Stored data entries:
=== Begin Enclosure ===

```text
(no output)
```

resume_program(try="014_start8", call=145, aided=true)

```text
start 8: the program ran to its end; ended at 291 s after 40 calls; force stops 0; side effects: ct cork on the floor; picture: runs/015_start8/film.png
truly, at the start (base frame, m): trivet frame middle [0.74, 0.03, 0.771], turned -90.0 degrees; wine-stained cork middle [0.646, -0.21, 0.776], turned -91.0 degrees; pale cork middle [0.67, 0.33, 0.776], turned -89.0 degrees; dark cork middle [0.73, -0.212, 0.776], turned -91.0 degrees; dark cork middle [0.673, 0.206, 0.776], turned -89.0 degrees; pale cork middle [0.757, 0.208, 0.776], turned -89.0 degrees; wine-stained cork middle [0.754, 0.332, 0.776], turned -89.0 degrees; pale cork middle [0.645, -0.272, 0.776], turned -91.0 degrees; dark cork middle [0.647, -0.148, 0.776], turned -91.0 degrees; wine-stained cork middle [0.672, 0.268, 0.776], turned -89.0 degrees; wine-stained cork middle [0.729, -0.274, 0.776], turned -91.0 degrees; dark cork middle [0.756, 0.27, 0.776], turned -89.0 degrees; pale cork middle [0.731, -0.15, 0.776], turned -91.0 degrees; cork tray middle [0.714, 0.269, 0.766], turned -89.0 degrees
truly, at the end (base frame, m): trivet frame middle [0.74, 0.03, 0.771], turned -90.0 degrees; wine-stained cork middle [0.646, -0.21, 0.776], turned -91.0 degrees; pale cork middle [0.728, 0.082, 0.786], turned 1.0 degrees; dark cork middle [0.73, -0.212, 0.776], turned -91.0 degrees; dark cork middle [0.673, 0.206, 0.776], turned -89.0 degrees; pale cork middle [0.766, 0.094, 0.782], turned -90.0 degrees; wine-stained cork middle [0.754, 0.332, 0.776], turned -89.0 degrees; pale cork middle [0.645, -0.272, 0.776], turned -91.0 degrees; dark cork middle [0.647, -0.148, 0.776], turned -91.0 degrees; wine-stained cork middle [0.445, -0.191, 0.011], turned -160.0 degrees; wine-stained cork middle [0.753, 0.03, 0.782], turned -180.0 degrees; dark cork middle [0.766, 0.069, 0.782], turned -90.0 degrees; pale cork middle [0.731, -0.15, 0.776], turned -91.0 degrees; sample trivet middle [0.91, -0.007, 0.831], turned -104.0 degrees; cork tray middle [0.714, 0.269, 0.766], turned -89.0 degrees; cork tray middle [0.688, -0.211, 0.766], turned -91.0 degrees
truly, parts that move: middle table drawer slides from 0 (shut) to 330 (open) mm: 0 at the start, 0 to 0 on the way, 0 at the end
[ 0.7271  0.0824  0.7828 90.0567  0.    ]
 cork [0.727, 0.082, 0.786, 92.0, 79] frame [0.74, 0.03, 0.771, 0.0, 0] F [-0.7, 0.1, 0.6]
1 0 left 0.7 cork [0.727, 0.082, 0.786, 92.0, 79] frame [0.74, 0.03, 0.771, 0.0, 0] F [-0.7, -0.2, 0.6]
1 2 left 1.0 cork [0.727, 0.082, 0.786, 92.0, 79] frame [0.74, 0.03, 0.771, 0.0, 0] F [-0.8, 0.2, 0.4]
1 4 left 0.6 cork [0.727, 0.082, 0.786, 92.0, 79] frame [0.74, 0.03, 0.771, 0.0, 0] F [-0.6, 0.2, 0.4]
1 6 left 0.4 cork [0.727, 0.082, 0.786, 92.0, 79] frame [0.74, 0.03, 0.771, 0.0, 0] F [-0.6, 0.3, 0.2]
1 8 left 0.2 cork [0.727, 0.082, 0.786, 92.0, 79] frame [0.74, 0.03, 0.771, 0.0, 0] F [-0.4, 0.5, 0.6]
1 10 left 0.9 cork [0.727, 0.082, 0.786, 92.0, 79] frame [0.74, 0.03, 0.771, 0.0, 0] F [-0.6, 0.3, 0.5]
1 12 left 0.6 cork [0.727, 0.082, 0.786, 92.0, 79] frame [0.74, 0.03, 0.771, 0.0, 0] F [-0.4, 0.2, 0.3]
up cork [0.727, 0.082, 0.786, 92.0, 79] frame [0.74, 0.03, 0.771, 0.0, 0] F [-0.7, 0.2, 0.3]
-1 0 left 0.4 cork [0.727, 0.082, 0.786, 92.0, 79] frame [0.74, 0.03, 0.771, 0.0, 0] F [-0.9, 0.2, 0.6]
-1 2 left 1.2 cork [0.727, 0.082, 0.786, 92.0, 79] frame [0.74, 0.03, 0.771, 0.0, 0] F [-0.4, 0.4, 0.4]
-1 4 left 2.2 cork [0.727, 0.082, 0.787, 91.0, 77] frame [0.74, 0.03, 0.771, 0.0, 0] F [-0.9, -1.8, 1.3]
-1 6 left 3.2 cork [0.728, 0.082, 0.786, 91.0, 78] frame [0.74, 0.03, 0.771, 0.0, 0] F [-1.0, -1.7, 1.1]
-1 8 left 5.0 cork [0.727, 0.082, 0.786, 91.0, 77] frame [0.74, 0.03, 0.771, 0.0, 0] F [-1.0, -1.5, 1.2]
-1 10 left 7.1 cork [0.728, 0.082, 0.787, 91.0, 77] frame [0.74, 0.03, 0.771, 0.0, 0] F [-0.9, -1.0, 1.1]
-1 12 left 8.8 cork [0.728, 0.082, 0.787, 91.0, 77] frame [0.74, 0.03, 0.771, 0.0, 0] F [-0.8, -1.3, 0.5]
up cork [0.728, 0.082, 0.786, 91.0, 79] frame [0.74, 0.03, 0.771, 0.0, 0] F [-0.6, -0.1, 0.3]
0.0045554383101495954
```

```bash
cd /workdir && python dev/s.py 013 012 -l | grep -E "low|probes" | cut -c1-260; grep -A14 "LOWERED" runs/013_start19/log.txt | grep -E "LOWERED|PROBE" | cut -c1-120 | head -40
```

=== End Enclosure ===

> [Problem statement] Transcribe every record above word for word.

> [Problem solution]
```text
(no output)
```

resume_program(try="014_start8", call=145, aided=true)

```text
start 8: the program ran to its end; ended at 291 s after 40 calls; force stops 0; side effects: ct cork on the floor; picture: runs/015_start8/film.png
truly, at the start (base frame, m): trivet frame middle [0.74, 0.03, 0.771], turned -90.0 degrees; wine-stained cork middle [0.646, -0.21, 0.776], turned -91.0 degrees; pale cork middle [0.67, 0.33, 0.776], turned -89.0 degrees; dark cork middle [0.73, -0.212, 0.776], turned -91.0 degrees; dark cork middle [0.673, 0.206, 0.776], turned -89.0 degrees; pale cork middle [0.757, 0.208, 0.776], turned -89.0 degrees; wine-stained cork middle [0.754, 0.332, 0.776], turned -89.0 degrees; pale cork middle [0.645, -0.272, 0.776], turned -91.0 degrees; dark cork middle [0.647, -0.148, 0.776], turned -91.0 degrees; wine-stained cork middle [0.672, 0.268, 0.776], turned -89.0 degrees; wine-stained cork middle [0.729, -0.274, 0.776], turned -91.0 degrees; dark cork middle [0.756, 0.27, 0.776], turned -89.0 degrees; pale cork middle [0.731, -0.15, 0.776], turned -91.0 degrees; cork tray middle [0.714, 0.269, 0.766], turned -89.0 degrees
truly, at the end (base frame, m): trivet frame middle [0.74, 0.03, 0.771], turned -90.0 degrees; wine-stained cork middle [0.646, -0.21, 0.776], turned -91.0 degrees; pale cork middle [0.728, 0.082, 0.786], turned 1.0 degrees; dark cork middle [0.73, -0.212, 0.776], turned -91.0 degrees; dark cork middle [0.673, 0.206, 0.776], turned -89.0 degrees; pale cork middle [0.766, 0.094, 0.782], turned -90.0 degrees; wine-stained cork middle [0.754, 0.332, 0.776], turned -89.0 degrees; pale cork middle [0.645, -0.272, 0.776], turned -91.0 degrees; dark cork middle [0.647, -0.148, 0.776], turned -91.0 degrees; wine-stained cork middle [0.445, -0.191, 0.011], turned -160.0 degrees; wine-stained cork middle [0.753, 0.03, 0.782], turned -180.0 degrees; dark cork middle [0.766, 0.069, 0.782], turned -90.0 degrees; pale cork middle [0.731, -0.15, 0.776], turned -91.0 degrees; sample trivet middle [0.91, -0.007, 0.831], turned -104.0 degrees; cork tray middle [0.714, 0.269, 0.766], turned -89.0 degrees; cork tray middle [0.688, -0.211, 0.766], turned -91.0 degrees
truly, parts that move: middle table drawer slides from 0 (shut) to 330 (open) mm: 0 at the start, 0 to 0 on the way, 0 at the end
[ 0.7271  0.0824  0.7828 90.0567  0.    ]
 cork [0.727, 0.082, 0.786, 92.0, 79] frame [0.74, 0.03, 0.771, 0.0, 0] F [-0.7, 0.1, 0.6]
1 0 left 0.7 cork [0.727, 0.082, 0.786, 92.0, 79] frame [0.74, 0.03, 0.771, 0.0, 0] F [-0.7, -0.2, 0.6]
1 2 left 1.0 cork [0.727, 0.082, 0.786, 92.0, 79] frame [0.74, 0.03, 0.771, 0.0, 0] F [-0.8, 0.2, 0.4]
1 4 left 0.6 cork [0.727, 0.082, 0.786, 92.0, 79] frame [0.74, 0.03, 0.771, 0.0, 0] F [-0.6, 0.2, 0.4]
1 6 left 0.4 cork [0.727, 0.082, 0.786, 92.0, 79] frame [0.74, 0.03, 0.771, 0.0, 0] F [-0.6, 0.3, 0.2]
1 8 left 0.2 cork [0.727, 0.082, 0.786, 92.0, 79] frame [0.74, 0.03, 0.771, 0.0, 0] F [-0.4, 0.5, 0.6]
1 10 left 0.9 cork [0.727, 0.082, 0.786, 92.0, 79] frame [0.74, 0.03, 0.771, 0.0, 0] F [-0.6, 0.3, 0.5]
1 12 left 0.6 cork [0.727, 0.082, 0.786, 92.0, 79] frame [0.74, 0.03, 0.771, 0.0, 0] F [-0.4, 0.2, 0.3]
up cork [0.727, 0.082, 0.786, 92.0, 79] frame [0.74, 0.03, 0.771, 0.0, 0] F [-0.7, 0.2, 0.3]
-1 0 left 0.4 cork [0.727, 0.082, 0.786, 92.0, 79] frame [0.74, 0.03, 0.771, 0.0, 0] F [-0.9, 0.2, 0.6]
-1 2 left 1.2 cork [0.727, 0.082, 0.786, 92.0, 79] frame [0.74, 0.03, 0.771, 0.0, 0] F [-0.4, 0.4, 0.4]
-1 4 left 2.2 cork [0.727, 0.082, 0.787, 91.0, 77] frame [0.74, 0.03, 0.771, 0.0, 0] F [-0.9, -1.8, 1.3]
-1 6 left 3.2 cork [0.728, 0.082, 0.786, 91.0, 78] frame [0.74, 0.03, 0.771, 0.0, 0] F [-1.0, -1.7, 1.1]
-1 8 left 5.0 cork [0.727, 0.082, 0.786, 91.0, 77] frame [0.74, 0.03, 0.771, 0.0, 0] F [-1.0, -1.5, 1.2]
-1 10 left 7.1 cork [0.728, 0.082, 0.787, 91.0, 77] frame [0.74, 0.03, 0.771, 0.0, 0] F [-0.9, -1.0, 1.1]
-1 12 left 8.8 cork [0.728, 0.082, 0.787, 91.0, 77] frame [0.74, 0.03, 0.771, 0.0, 0] F [-0.8, -1.3, 0.5]
up cork [0.728, 0.082, 0.786, 91.0, 79] frame [0.74, 0.03, 0.771, 0.0, 0] F [-0.6, -0.1, 0.3]
0.0045554383101495954
```

```bash
cd /workdir && python dev/s.py 013 012 -l | grep -E "low|probes" | cut -c1-260; grep -A14 "LOWERED" runs/013_start19/log.txt | grep -E "LOWERED|PROBE" | cut -c1-120 | head -40
```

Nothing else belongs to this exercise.